The package provided only a brief respite. US interest rates did fall, but fiscal targets were missed, undermining confidence and widening spreads. When Domingo Cavallo was appointed Finance Minister in March 2001, he well understood the need for dramatic action on the fiscal front. He recognised that Argentina could no longer borrow or print money, prompting passage of the zero-deficit law. Revenue-raising measures were also put in place, including the financial transactions tax. At the same time, however, market confidence was undermined by the move to the dollar/euro peg, by the removal of Central Bank Governor Pou, and by a costly debt swap. Investors were also unimpressed by the various measures aimed at boosting competitiveness, some of which also undermined the effectiveness of tax administration. The authorities had in effect run out of policy tools, yet their commitment to the convertibility plan and continued debt servicing did not waver. With support from various G7 leaders, Argentina received a fresh loan disbursement. Alas, all too soon it was to prove in vain.

So, to summarize, what went wrong? With hindsight:

  • First, fiscal policy was too weak during the upswing;
  • Second, the external environment and shocks were unfavorable;
  • Third, the convertibility plan locked in overvaluation, given the lack of flexibility in the domestic economy;
  • And fourth, unsustainable debt dynamics were left unaddressed.

In other words, Argentina became caught in a vicious cycle of weak activity, overvaluation, and mounting debt.

The Lessons for Crisis Prevention and Resolution

Bearing in mind that Argentina did apply many of the lessons that the international community thought it learned from the Mexican and Asian crises, what more have we at the Fund learned—or re-learned—from Argentina's own experience?

  • First, we should have focused more closely on the debt dynamics. Indeed, we are now stepping up our work on the analysis and assessment of debt sustainability. (Bearing in mind, however, that this will always remain fundamentally a matter of judgment.) In Argentina, assessing the implications of the debt position was complicated by the fact that confidence in debt sustainability and the maintenance of the currency board were intertwined. Doubts about one threatened potentially self-fulfilling concerns about both.

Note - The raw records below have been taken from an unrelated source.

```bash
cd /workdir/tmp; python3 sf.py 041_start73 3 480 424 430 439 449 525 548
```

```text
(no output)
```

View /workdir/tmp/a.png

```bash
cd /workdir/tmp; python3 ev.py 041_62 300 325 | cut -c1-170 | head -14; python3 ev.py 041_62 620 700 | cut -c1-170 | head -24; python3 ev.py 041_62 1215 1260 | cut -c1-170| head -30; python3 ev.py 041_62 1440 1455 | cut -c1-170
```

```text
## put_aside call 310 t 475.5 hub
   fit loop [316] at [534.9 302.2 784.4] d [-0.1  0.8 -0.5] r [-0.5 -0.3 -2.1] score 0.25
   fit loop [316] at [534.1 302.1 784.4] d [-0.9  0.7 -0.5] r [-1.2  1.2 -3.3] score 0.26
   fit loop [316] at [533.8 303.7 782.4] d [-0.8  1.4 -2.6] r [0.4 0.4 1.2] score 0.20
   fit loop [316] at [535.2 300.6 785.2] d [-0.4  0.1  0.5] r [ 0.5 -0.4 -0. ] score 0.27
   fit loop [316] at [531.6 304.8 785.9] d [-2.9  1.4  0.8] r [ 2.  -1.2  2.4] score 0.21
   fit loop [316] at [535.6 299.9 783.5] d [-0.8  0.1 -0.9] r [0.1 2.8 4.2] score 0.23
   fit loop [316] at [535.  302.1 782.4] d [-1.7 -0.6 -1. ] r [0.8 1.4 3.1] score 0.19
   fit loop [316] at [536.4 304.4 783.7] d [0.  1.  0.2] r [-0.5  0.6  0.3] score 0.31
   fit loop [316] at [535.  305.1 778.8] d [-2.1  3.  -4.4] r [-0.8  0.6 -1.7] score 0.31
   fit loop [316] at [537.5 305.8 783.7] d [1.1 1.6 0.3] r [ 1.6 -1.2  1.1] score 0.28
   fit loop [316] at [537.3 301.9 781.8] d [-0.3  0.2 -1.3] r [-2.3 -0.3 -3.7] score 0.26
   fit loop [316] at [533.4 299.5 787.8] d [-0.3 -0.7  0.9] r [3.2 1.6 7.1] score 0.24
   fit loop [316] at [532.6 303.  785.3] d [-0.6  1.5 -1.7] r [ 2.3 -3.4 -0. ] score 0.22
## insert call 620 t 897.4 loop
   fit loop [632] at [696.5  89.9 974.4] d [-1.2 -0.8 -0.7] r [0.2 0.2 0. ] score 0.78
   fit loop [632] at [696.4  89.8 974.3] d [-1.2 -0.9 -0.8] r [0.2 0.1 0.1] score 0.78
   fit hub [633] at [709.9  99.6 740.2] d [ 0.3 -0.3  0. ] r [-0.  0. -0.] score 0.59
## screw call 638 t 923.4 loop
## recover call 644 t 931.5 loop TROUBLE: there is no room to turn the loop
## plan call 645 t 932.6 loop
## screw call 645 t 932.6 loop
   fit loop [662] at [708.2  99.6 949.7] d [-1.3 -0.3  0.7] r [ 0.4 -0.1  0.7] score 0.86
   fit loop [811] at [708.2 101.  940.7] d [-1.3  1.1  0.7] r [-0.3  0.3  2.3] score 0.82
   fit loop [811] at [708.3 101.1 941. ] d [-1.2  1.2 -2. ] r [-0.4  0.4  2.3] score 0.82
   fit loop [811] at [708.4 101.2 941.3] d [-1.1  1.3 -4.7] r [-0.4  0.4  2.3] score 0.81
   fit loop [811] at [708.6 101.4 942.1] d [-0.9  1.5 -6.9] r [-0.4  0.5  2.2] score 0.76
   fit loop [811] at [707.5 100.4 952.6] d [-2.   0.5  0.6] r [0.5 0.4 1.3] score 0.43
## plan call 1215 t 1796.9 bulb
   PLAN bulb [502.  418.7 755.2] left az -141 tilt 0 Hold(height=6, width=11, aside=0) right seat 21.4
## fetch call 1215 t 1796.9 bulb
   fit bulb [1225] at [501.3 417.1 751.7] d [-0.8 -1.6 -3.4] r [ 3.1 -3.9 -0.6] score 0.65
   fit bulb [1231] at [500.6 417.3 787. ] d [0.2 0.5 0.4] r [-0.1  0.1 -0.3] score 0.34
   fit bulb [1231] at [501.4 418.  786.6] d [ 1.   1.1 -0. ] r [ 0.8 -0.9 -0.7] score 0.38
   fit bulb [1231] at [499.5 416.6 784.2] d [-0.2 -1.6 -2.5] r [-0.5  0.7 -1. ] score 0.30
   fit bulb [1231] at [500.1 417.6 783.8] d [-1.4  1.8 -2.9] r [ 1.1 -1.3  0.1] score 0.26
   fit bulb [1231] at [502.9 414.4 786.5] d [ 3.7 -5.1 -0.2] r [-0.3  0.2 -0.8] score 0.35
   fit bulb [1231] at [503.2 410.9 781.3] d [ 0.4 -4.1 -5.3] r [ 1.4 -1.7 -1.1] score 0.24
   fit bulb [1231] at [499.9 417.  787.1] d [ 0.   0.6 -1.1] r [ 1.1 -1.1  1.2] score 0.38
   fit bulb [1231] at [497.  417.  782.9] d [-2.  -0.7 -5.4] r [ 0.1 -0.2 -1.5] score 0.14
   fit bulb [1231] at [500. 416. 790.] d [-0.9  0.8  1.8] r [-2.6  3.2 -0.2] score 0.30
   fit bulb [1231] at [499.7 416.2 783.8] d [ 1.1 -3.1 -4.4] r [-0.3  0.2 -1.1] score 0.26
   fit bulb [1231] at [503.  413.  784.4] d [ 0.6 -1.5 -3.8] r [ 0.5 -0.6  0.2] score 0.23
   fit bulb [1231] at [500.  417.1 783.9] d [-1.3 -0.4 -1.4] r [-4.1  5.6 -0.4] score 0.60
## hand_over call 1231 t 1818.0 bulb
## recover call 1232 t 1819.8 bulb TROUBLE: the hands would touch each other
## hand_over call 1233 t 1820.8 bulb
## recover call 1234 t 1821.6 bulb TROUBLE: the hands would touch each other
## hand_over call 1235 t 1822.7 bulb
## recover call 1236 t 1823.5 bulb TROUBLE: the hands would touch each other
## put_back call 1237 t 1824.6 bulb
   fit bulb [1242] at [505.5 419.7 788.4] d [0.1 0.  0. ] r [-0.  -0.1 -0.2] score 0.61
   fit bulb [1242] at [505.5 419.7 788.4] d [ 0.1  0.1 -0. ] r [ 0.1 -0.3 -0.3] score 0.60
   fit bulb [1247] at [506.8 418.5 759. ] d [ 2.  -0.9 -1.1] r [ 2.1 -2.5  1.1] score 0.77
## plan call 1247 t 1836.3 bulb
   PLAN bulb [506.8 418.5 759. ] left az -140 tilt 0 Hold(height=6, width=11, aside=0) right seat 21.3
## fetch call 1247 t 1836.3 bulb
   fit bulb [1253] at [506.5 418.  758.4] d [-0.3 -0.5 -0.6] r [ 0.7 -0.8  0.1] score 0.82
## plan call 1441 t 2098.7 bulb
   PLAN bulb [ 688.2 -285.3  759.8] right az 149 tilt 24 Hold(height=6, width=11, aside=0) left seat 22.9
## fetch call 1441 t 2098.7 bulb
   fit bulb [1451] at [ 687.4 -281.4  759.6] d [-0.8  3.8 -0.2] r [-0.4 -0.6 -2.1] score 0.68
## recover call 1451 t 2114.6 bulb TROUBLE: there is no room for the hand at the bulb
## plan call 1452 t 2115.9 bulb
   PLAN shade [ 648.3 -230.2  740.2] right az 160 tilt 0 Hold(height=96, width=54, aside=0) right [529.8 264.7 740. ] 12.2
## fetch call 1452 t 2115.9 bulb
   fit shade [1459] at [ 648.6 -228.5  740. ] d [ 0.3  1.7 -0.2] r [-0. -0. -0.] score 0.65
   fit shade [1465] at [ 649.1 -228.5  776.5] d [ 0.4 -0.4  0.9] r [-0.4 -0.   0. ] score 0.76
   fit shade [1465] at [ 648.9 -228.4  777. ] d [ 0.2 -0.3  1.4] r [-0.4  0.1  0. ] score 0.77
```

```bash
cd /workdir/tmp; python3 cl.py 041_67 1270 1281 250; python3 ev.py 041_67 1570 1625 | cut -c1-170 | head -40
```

  • Second, currency boards are not necessarily as durable as some people liked to imagine in the wake of the Asian crisis, especially if they lack support from accompanying fiscal and structural policies. One of our priorities in strengthening surveillance is to be more candid and comprehensive in our analysis of exchange rates and exchange rate regimes.

  • Third, emerging market countries may need to be even more conservative with public external debt than we had thought. If your private sector is benefiting from access to international capital markets—which is all to the good—then it is dangerous for the public sector to rely on it too much for cheap finance as well. Changes in international capital markets have already forced us to change our rules of thumb for the adequacy of official reserves. Maybe a similar rethink is required here?

  • Fourth, we need to make it easier for countries to exit in a timely fashion from unsustainable debt dynamics. Restructuring unsustainable sovereign debts has become more difficult since the 1980s with the shift from syndicated bank loans to bond issues. Creditors have become more numerous and diverse, creating problems of coordination, collective action, and inter-creditor equity when restructuring becomes necessary. With 88 bond issues outstanding in five legal jurisdictions, Argentina is a good example. Hence our proposal for a sovereign debt restructuring mechanism that would empower the debtor and a super-majority of creditors to take the key decisions in a restructuring in a timely and efficient way. Perhaps if such a mechanism had been in place, Argentina's debt time-bomb could have been defused a few months before it finally blew up?

  • Fifth, we need to make our policy advice more persuasive when times are good and members do not require our financial help. This means closer dialogue with policymakers and more outreach to the wider community. But, as I noted earlier, there is a limit to how persuasive one can be when private money is pouring in.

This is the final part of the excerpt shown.